Multiply the RMR result by an activity factor to estimate Total Daily Energy Expenditure (TDEE). Use 1.2 for sedentary desk workers, 1.375 for lightly active individuals exercising 1–3 days per week, 1.55 for moderately active people training 3–5 days per week, 1.725 for very active individuals training 6–7 days per week, and 1.9 for those with physical jobs plus daily training. An RMR of 1,600 kcal/day at moderate activity produces a TDEE of 2,480 kcal/day — the intake needed to maintain current weight.
Does resting metabolic rate decrease with age, and by how much?
Yes. RMR declines approximately 1–2% per decade after age 20, primarily because lean muscle mass decreases at roughly 3–5% per decade — a process called sarcopenia.

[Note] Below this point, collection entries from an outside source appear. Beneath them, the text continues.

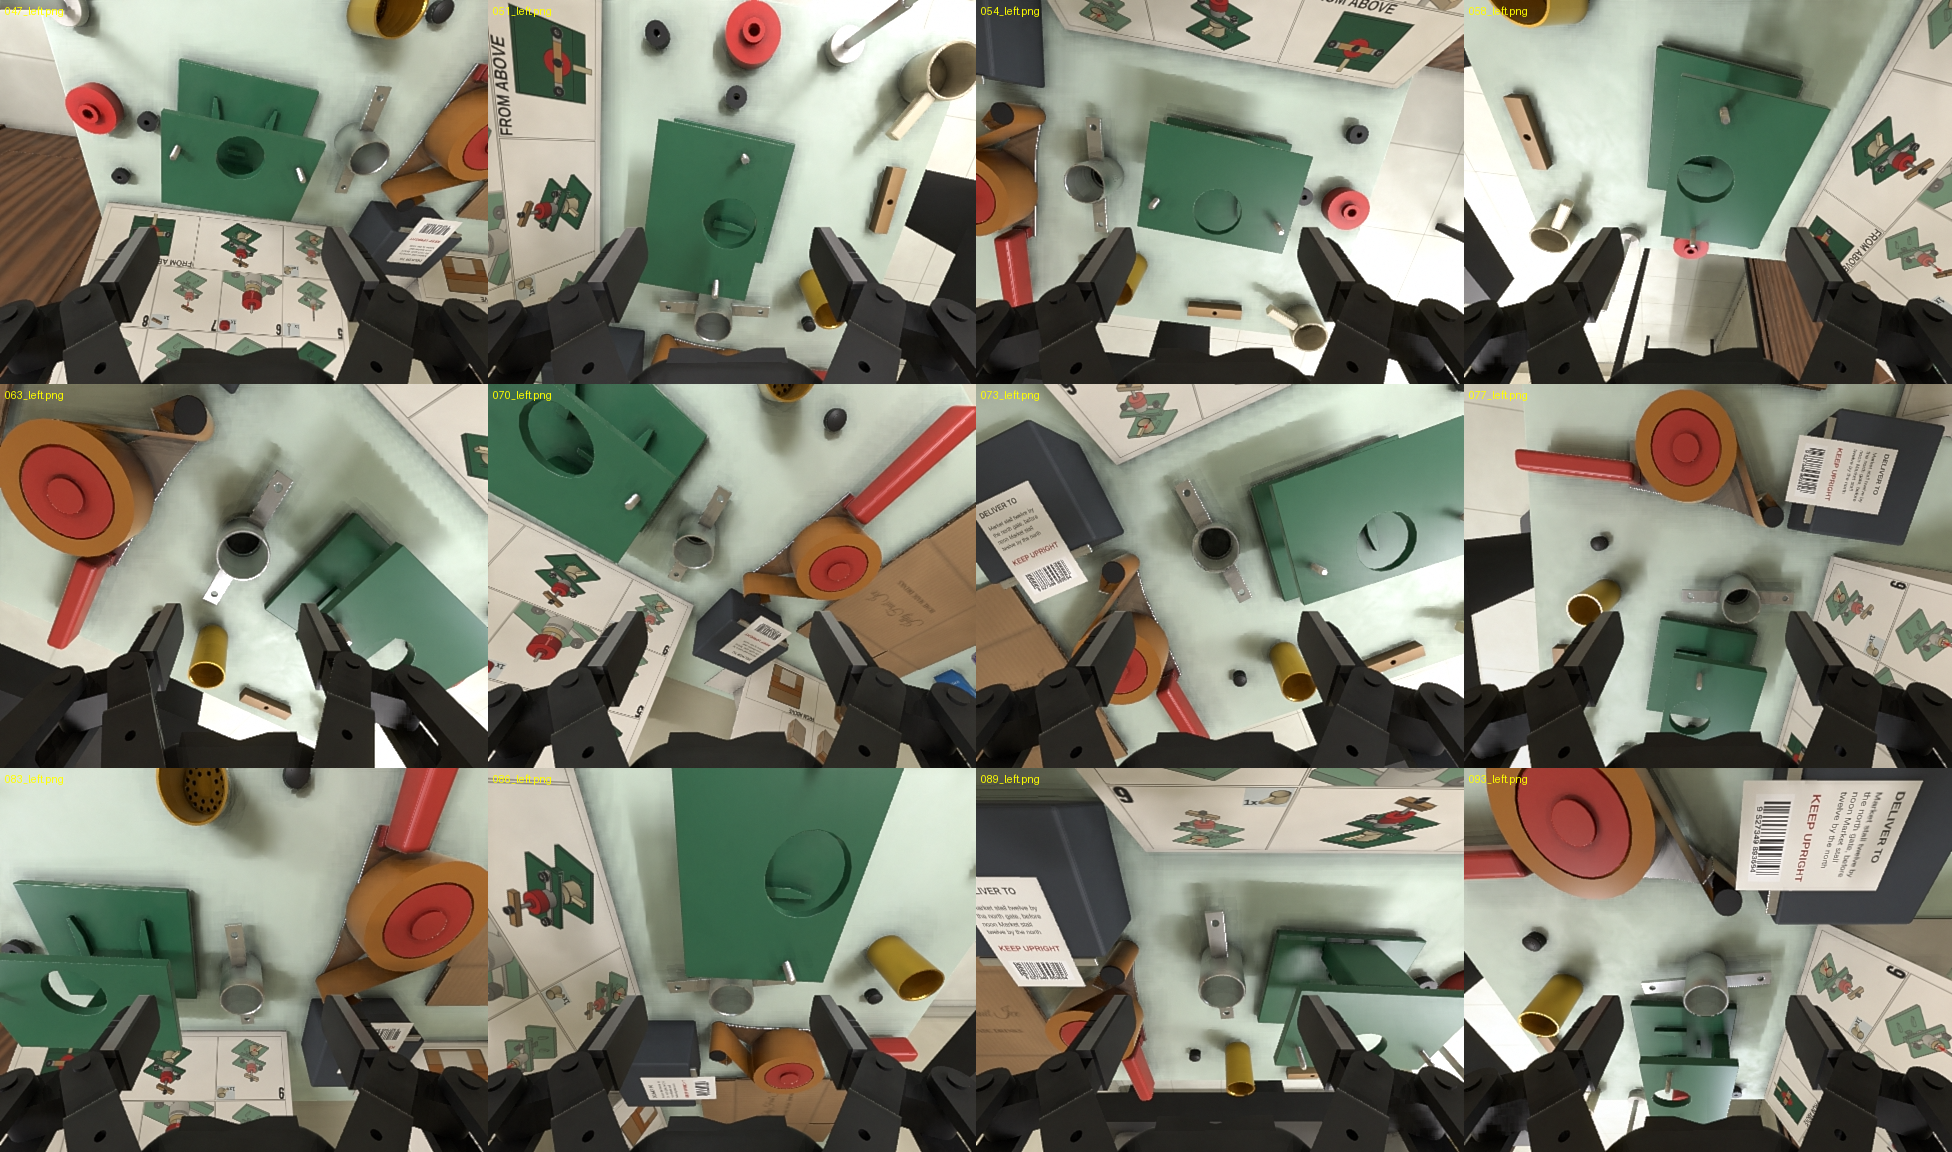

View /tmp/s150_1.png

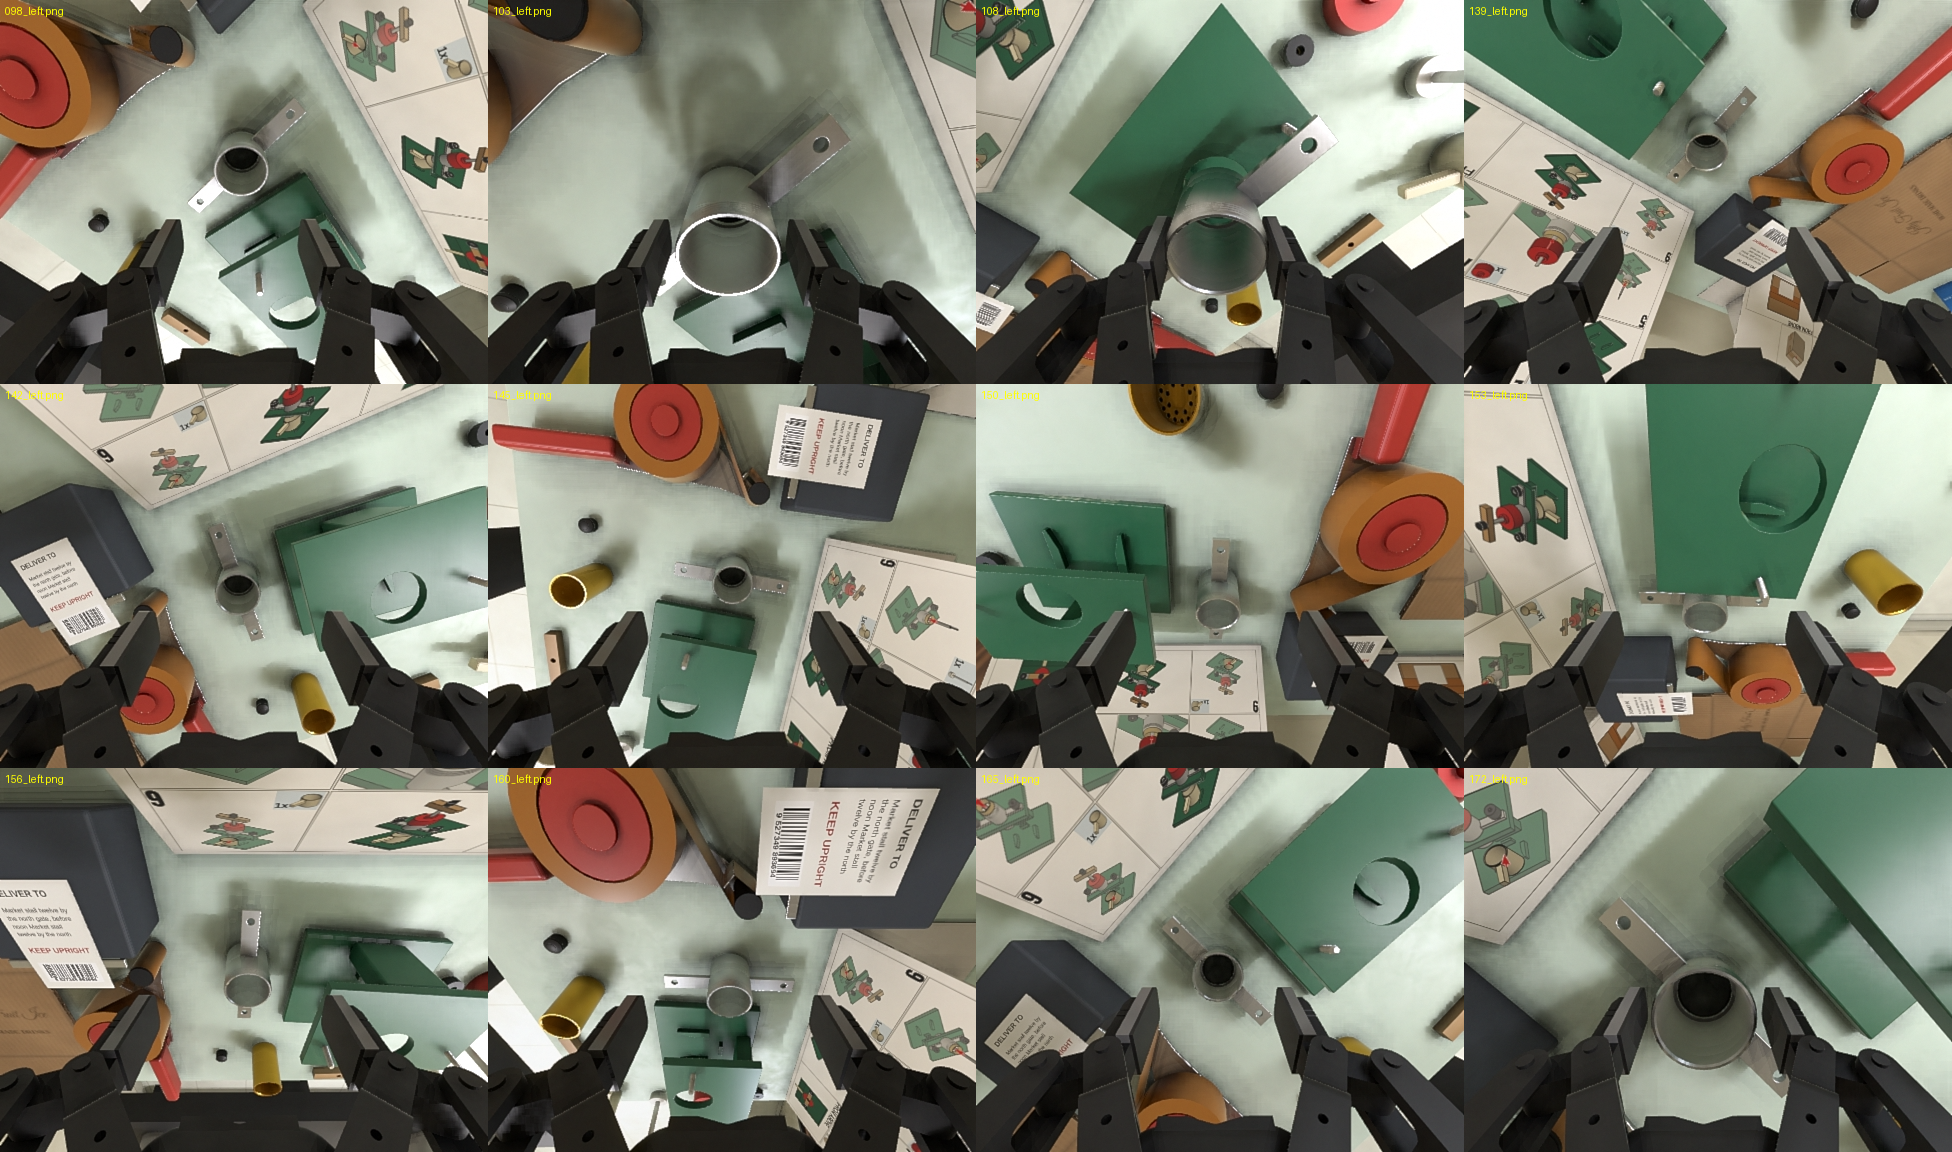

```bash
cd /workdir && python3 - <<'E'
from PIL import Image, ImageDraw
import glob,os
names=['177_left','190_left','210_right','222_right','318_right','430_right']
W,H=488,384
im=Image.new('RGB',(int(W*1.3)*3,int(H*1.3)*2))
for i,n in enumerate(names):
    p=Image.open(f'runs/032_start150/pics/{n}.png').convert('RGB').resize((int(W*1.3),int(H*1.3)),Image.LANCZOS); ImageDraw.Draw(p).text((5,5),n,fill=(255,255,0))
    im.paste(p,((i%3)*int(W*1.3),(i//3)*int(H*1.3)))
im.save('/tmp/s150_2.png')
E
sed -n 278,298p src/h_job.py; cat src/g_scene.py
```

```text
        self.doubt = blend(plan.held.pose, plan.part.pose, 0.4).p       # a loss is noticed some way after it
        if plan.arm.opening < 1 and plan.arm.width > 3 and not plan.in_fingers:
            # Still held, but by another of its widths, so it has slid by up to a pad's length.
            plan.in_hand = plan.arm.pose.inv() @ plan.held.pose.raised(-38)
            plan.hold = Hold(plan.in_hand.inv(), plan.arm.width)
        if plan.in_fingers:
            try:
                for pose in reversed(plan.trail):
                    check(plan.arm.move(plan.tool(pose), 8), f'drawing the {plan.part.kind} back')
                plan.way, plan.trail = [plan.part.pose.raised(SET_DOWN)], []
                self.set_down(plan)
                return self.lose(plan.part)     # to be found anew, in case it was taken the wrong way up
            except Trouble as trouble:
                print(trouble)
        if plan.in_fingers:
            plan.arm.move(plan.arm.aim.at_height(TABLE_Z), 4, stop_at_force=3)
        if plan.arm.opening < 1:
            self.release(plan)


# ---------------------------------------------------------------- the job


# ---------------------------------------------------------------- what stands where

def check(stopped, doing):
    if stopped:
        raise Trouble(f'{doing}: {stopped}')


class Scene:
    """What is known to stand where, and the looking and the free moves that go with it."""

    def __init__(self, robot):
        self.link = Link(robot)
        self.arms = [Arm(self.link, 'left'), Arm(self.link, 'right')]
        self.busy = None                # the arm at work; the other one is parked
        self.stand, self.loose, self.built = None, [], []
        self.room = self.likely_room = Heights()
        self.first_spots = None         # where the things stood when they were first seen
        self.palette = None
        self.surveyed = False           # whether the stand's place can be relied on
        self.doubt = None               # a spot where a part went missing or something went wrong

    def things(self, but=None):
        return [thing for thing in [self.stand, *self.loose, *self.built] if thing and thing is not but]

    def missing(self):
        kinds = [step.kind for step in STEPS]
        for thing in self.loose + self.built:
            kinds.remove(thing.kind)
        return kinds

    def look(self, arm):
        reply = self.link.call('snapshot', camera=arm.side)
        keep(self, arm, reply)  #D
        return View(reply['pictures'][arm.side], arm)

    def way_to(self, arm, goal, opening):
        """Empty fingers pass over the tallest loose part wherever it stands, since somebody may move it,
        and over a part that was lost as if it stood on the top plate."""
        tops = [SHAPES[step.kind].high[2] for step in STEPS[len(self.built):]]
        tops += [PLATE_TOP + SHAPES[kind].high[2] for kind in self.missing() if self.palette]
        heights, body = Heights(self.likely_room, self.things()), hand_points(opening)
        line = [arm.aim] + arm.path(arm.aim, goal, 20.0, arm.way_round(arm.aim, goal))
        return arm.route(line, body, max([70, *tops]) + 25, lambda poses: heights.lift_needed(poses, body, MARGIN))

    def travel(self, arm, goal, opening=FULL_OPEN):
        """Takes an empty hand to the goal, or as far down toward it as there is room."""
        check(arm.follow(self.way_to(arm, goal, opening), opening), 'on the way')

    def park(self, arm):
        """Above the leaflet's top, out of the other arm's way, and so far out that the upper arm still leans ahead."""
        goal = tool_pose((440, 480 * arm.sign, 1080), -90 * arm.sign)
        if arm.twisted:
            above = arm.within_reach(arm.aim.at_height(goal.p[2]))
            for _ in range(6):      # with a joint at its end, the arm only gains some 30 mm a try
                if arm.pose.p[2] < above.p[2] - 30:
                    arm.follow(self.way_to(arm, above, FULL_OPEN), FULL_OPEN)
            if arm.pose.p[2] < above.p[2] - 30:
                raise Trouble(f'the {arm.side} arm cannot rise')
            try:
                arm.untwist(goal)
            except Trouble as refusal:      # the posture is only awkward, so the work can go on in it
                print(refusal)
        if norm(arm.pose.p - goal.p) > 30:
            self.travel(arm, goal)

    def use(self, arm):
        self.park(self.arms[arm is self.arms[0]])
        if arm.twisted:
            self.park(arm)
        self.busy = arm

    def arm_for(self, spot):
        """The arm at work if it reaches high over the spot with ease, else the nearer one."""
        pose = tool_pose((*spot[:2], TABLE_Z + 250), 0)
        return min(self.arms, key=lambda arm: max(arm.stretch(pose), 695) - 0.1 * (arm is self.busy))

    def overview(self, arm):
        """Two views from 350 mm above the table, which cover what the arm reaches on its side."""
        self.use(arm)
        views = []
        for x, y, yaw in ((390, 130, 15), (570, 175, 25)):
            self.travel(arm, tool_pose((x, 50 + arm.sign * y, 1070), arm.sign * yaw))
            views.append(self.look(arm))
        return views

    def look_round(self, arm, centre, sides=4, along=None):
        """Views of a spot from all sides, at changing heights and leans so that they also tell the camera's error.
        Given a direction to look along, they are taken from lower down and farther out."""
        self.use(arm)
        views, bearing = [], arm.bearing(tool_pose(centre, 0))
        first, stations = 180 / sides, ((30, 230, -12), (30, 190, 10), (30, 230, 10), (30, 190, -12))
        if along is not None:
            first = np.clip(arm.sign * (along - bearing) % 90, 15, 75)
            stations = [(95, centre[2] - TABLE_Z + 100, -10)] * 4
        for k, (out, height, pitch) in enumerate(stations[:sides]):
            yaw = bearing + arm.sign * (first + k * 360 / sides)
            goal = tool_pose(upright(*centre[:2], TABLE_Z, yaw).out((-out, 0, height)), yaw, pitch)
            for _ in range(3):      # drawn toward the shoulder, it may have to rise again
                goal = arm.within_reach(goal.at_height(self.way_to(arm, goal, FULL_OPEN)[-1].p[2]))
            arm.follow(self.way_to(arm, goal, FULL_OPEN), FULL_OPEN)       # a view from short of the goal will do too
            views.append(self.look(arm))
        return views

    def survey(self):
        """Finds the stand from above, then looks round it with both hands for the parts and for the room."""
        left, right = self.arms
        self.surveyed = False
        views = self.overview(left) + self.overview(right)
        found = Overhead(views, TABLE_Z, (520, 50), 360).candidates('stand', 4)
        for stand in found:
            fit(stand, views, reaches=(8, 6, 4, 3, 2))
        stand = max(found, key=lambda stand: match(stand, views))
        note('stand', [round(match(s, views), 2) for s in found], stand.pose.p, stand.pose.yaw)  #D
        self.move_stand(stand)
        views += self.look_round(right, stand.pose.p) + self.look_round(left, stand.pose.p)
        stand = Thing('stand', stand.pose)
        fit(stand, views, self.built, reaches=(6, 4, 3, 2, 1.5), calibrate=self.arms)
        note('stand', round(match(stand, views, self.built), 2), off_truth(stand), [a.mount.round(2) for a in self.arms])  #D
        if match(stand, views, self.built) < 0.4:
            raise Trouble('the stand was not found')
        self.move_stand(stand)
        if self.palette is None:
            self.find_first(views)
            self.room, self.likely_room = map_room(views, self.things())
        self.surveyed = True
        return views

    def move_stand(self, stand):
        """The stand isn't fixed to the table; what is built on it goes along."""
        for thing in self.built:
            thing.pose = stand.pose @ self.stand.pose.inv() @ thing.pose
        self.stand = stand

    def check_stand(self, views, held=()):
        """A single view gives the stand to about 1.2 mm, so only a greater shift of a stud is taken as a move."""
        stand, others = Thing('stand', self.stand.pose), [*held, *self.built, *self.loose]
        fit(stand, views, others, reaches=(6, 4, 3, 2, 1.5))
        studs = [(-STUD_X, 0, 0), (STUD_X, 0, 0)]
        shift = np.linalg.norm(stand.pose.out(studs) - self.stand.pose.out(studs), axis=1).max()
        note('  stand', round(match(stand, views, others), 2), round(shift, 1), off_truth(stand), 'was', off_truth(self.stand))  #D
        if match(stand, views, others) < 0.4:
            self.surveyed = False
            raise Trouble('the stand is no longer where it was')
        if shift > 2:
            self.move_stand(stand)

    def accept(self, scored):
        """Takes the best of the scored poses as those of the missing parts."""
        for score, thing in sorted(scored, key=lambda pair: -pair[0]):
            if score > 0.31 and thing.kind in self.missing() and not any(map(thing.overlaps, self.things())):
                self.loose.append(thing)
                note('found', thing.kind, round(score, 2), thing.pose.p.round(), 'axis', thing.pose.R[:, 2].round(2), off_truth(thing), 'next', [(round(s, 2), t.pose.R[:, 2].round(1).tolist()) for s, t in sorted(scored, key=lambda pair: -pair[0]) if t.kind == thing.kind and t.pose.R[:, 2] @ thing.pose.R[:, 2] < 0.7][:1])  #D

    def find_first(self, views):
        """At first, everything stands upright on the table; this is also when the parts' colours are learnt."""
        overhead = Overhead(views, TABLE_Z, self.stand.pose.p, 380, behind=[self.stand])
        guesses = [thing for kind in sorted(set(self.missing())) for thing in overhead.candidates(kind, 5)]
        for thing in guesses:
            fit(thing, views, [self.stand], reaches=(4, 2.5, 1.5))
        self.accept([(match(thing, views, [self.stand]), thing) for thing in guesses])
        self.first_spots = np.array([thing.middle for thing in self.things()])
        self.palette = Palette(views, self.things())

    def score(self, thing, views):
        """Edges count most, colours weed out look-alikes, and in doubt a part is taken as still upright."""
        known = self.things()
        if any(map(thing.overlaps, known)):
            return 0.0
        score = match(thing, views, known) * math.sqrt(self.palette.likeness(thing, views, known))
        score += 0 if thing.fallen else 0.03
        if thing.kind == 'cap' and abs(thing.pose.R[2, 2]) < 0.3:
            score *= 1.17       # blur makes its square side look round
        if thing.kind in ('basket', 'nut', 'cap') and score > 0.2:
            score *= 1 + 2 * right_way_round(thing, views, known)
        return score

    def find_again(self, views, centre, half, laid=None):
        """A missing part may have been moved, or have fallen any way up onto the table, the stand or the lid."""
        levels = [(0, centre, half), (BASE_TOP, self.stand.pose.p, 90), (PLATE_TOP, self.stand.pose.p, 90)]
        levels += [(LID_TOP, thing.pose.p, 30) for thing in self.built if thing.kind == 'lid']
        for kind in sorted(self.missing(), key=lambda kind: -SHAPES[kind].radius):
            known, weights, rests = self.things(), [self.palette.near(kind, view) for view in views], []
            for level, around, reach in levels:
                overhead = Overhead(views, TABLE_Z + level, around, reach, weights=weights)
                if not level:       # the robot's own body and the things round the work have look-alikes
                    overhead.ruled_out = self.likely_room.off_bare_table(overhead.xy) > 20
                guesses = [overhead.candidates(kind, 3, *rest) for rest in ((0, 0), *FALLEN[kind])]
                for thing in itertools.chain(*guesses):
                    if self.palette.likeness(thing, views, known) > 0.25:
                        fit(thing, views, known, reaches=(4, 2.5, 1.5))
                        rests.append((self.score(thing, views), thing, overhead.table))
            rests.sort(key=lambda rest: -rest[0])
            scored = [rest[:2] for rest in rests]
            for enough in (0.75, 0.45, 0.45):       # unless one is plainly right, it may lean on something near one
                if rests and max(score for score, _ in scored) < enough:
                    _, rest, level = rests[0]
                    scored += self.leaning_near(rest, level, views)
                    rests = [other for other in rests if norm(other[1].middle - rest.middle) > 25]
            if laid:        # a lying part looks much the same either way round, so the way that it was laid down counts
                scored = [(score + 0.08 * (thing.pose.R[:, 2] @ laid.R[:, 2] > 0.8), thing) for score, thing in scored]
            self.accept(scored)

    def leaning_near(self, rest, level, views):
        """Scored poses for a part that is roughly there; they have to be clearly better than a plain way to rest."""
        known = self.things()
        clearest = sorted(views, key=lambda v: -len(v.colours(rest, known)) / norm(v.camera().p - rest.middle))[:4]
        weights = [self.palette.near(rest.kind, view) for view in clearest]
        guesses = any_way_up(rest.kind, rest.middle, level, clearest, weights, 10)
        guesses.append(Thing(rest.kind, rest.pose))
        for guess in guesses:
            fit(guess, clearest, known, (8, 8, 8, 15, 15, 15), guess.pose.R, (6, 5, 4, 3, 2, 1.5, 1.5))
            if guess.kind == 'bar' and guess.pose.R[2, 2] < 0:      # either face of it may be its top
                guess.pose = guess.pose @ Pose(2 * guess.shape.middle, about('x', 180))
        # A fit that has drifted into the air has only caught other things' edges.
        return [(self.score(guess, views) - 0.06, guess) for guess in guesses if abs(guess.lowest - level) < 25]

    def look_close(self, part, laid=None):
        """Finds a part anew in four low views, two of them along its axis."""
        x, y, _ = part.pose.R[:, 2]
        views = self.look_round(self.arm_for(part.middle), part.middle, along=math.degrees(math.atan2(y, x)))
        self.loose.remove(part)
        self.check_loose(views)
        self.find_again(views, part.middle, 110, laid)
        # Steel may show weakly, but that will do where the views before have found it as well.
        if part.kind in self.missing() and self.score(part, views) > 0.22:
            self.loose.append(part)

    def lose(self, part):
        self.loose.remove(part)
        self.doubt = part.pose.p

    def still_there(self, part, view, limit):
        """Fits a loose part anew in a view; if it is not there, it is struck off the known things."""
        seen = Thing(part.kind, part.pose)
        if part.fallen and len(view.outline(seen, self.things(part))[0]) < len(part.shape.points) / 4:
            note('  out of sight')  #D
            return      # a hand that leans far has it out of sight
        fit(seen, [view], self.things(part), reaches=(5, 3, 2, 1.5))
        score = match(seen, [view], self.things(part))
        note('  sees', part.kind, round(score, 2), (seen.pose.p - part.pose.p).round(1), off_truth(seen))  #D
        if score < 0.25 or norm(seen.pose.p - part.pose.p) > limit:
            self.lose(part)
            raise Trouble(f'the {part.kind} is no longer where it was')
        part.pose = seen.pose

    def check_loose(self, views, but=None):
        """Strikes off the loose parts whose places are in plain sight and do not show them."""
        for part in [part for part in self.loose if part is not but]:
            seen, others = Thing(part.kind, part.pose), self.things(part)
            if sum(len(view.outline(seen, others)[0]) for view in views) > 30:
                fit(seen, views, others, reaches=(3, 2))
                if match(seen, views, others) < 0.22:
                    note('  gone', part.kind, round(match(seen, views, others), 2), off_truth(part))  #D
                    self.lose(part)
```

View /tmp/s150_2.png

Since muscle tissue burns approximately 13 kcal/kg/day at rest compared to only 4.5 kcal/kg/day for fat tissue, muscle loss directly lowers RMR. Resistance training two to three times per week and adequate protein intake of 1.2–1.6 g/kg/day are the most evidence-based strategies to slow age-related metabolic decline.
What lifestyle factors can significantly increase resting metabolic rate?
Building lean muscle through progressive resistance training is the most potent long-term strategy, as each additional kilogram of muscle elevates RMR by roughly 13 kcal/day. A high-protein diet (25–30% of calories) raises the thermic effect of food and preserves muscle during caloric restriction. Intense aerobic exercise triggers excess post-exercise oxygen consumption (EPOC), elevating metabolism for up to 24 hours after a session. Consistent sleep of 7–9 hours per night also protects RMR — chronic sleep deprivation suppresses leptin and elevates cortisol, reducing resting metabolic rate by up to 5%.